Ticketless – Via dei Mille, 4
In un fresco pomeriggio ferragostano, quando Torino diventa incantevole, mi sono soffermato sotto la lapide di via dei Mille 4.
La casa di Bruno Vasari, B.V., il destinatario della poesia di Levi forse
più nota (Ad ora incerta), da circa un anno porta una lapide. Per un lungo periodo questa casa ha custodito la memoria della deportazione, nel silenzio generale che la circondava. A Torino, e non solo a Torino, il deportato fino a tutti gli anni Settanta era guardato con lo sgomento con cui nella poesia di Coleridge si guarda il Vecchio Marinaio. Nella grande e accogliente casa di questo naufrago triestino, compagno di scuola di Stuparich, poeta, autore di un mémoir che precede di un anno Se questo è un uomo, convenivano le poche persone che avevano a cuore il ricordo della deportazione (senza aggettivi: erano tempi in cui non si facevano le sottigliezze di oggi fra deportati politici, razziali e internati militari). L’idea di una Giornata della Memoria non se la sognava nemmeno Furio Colombo, che pure era amico stretto di Vasari avendo entrambi lavorato in Rai.
Non si passa sotto una casa carica di dolci ricordi, senza prendere un impegno per domani. Cercando di non lasciarmi sopraffare dalla nostalgia, guardando in su, verso il quarto piano del palazzo, mi è venuta in mente una cosa. La memoria di B. V. oggi ci può servire per un’altra battaglia della memoria, nuova, non meno urgente dell’altra. Salvare Primo Levi da se stesso, dal pericolo della retorica che lo avvolge, dalla lettura agiografica dei suoi libri, un pericolo che avverto da tempo. Vorrei non essere il solo ad avvertire il problema. Come tutti gli essere umani Levi qualche volta può aver detto delle cose sbagliate o discutibili. Come per Omero, si potrà pur dire, senza pericolo di essere scomunicati, per Levi, che ogni tanto dormitat? C’è in giro il rischio dell’ipse dixit.
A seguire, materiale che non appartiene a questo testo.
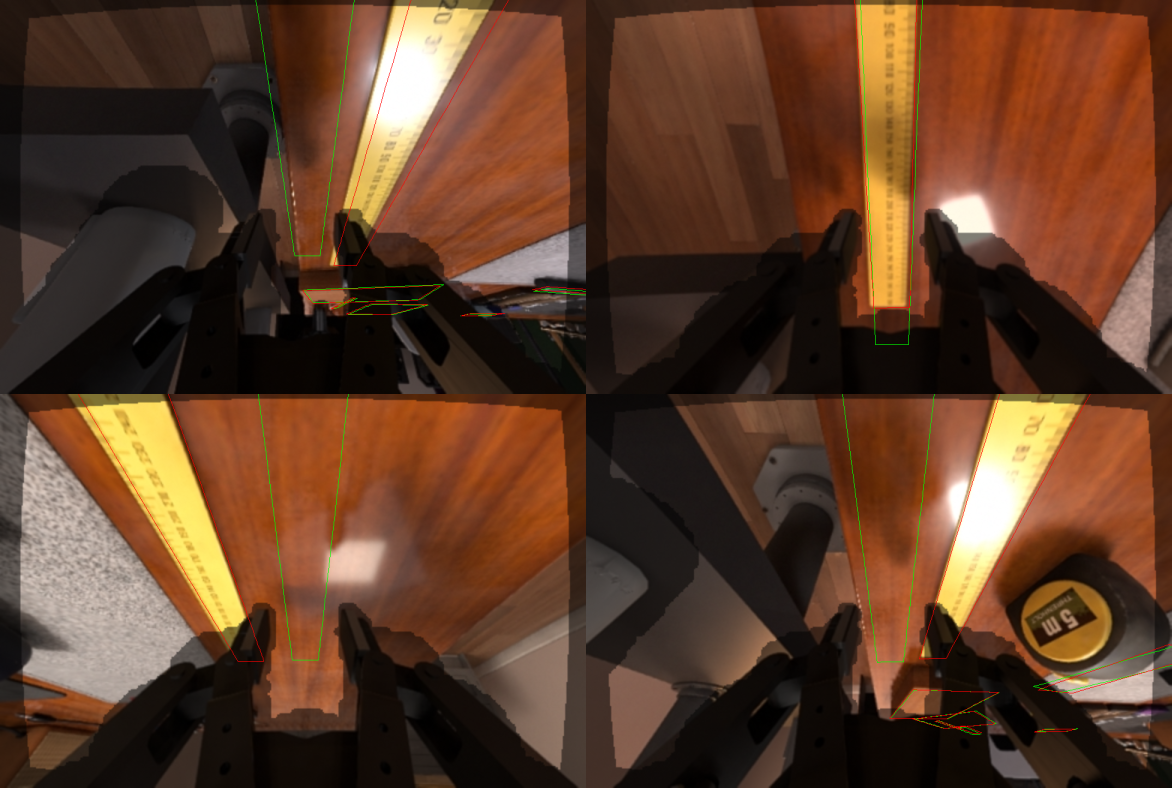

La casa di B. V. questo ci lascia in eredità. Quando uscirono “I sommersi e i salvati”, Vasari scrisse a Levi una lettera, che ho avuto il privilegio di leggere in anteprima. Poi riversò i suoi pensieri in una concisa ma acuta recensione per “Lettera ai compagni”, che oggi dovremmo correre a rileggere. Non aveva tollerato il principio da Levi sostenuto secondo cui a sopravvivere ad Auschwitz sarebbero stati i peggiori. Sia chiaro, B.V. non è stato il solo ad aver polemizzato con Levi. Secondo me non avevano tutti i torti nemmeno Jean Améry sulla questione del rapporto con i tedeschi, Gustaw Herling nella questione delle vittime dei Gulag e, perché no, una porzione di ragione forse l’avrà pure avuta Giorgio Manganelli sulla faccenda dello “scrivere oscuro”. Vorrei che un domani gli interpreti di Levi provassero più benevolenza verso gli interlocutori critici. Sarebbe un regalo prezioso per chi ha a cuore la salvaguardia di un classico della letteratura.